When you compact globals, you specify a desired global block density (90% by default) and the operation attempts to come as close to this as possible by consolidating data—for example, rearranging global data that is spread across three blocks into two. Typically (but not always), compacting globals yields a meaningful increase in available free space within a database. (If you specify a target density that is lower than the current global block density of the database, the size of the database does not increase.)

To compact the globals in a database, use the following procedure:

  1. Open the Terminal and change to the %SYS namespace.

  2. Enter do ^DATABASE, and select 7) Compact globals in a database from the menu.

  3. Specify the directory of the database on which you want to run the operation. You can specify multiple databases by entering ? at the Database directories to compact? prompt and then entering a list of numbers.

  4. Indicate that you want to compact all globals, or instead enter a list of individual globals to be compacted.

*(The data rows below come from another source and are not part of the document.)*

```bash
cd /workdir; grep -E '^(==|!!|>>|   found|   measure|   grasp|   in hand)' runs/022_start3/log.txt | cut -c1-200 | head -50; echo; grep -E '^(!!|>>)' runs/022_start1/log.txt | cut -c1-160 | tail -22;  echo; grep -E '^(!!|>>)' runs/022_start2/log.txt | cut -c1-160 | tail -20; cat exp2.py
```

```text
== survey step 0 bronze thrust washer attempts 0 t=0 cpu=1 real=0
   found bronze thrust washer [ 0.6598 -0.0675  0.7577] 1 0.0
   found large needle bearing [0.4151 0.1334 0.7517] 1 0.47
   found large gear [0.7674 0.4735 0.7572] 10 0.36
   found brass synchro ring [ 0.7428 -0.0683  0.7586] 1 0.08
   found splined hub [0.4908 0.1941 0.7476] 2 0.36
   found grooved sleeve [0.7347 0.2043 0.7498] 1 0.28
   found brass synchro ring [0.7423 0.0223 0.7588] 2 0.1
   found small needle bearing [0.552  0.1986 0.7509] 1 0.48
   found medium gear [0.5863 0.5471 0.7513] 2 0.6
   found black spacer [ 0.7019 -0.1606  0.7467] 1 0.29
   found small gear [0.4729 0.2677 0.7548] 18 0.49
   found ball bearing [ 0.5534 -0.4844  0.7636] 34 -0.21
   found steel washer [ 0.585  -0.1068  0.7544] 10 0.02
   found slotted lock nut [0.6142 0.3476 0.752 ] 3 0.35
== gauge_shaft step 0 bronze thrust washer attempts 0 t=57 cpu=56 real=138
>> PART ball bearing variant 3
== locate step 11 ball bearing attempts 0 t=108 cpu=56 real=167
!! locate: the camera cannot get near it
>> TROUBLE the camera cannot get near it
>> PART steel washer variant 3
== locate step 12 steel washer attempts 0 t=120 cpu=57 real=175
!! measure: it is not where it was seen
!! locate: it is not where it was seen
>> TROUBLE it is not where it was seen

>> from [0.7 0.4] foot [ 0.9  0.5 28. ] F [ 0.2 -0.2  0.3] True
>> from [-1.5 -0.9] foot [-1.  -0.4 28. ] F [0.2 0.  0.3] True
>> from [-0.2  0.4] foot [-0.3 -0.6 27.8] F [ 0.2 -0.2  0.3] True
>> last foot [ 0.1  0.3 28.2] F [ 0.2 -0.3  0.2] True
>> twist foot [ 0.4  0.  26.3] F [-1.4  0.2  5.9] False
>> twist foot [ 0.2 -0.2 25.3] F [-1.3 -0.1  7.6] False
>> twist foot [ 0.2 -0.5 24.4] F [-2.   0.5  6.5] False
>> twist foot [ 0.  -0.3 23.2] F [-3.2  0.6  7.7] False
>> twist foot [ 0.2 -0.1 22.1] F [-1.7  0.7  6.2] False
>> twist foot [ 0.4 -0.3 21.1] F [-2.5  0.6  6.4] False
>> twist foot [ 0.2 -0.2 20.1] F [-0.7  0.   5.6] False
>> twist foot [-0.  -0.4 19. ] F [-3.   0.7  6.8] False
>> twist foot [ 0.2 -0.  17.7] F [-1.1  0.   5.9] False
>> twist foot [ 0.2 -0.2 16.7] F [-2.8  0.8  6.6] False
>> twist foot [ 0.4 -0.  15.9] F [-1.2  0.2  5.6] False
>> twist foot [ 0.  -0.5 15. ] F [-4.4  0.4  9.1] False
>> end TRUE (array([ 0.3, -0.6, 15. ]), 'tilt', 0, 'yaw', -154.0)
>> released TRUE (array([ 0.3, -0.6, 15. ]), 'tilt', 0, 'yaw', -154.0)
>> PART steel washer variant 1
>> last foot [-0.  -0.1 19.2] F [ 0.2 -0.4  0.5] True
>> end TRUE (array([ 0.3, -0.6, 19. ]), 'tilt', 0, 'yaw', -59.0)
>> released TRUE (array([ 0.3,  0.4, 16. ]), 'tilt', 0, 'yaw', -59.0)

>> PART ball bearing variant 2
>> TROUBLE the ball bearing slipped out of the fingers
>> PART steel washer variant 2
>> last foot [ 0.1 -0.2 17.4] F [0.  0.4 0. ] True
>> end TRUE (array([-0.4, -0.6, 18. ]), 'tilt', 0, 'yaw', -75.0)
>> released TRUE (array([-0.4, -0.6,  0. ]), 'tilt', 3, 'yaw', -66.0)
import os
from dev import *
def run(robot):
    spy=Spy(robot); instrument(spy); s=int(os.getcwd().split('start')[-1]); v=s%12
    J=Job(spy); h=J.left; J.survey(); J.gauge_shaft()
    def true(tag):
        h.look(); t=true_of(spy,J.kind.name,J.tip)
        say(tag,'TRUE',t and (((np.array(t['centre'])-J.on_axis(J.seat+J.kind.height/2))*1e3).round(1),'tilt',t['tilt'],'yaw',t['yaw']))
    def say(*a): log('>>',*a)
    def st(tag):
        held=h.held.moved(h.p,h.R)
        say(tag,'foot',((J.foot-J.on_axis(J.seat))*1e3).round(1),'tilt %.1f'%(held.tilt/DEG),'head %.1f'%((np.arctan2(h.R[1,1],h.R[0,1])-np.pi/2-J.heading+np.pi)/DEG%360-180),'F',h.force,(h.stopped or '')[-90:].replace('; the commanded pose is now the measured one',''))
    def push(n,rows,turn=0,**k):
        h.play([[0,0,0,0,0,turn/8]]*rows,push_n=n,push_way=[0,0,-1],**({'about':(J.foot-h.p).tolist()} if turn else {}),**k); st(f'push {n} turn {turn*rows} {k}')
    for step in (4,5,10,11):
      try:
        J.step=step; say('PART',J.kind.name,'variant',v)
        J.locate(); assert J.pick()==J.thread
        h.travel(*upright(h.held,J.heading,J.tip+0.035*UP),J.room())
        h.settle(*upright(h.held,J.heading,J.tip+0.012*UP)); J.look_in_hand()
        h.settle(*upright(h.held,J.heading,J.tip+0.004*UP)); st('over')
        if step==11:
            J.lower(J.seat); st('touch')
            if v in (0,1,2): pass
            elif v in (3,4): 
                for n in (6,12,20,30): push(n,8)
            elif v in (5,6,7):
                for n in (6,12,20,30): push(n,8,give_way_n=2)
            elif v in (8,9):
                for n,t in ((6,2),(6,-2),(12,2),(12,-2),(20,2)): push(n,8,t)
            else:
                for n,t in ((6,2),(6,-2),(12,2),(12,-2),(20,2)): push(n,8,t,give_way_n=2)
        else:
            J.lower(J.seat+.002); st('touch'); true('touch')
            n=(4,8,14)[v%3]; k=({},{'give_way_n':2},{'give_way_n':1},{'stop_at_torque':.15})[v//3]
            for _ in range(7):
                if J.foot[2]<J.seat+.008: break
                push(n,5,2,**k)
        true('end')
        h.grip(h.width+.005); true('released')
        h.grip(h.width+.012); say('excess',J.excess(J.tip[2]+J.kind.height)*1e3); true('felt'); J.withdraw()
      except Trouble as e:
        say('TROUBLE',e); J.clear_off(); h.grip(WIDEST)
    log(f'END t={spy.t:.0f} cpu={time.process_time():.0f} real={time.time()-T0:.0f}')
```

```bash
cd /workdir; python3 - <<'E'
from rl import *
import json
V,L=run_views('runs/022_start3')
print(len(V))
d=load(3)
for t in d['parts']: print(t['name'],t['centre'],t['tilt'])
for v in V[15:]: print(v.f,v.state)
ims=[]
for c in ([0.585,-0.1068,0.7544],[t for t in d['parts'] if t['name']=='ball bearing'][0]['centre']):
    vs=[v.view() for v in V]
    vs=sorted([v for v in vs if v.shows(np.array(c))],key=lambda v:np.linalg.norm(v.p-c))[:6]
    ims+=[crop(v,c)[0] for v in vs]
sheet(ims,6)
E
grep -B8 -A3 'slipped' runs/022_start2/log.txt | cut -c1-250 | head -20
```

  5. Specify the target average global block density, respond to the rest of the prompts, and confirm.

Note:

The compact globals operation is designed to run concurrently with normal database activity. The operation does consume some system resources, however, and may not complete if the system is under extremely high load. For these reasons, InterSystems recommends running this and other database reorganization operations (including compacting a database and defragmenting globals) during off-peak hours, and running only one such operation on a system at a time.

Global compaction can involve a temporary increase in the size of the database being compacted. If this causes the database to reach its configured maximum size (see Local Databases in the “Configuring InterSystems IRIS” chapter of this guide), or if expansion is not possible because there is insufficient space available on the storage volume, the operation is canceled.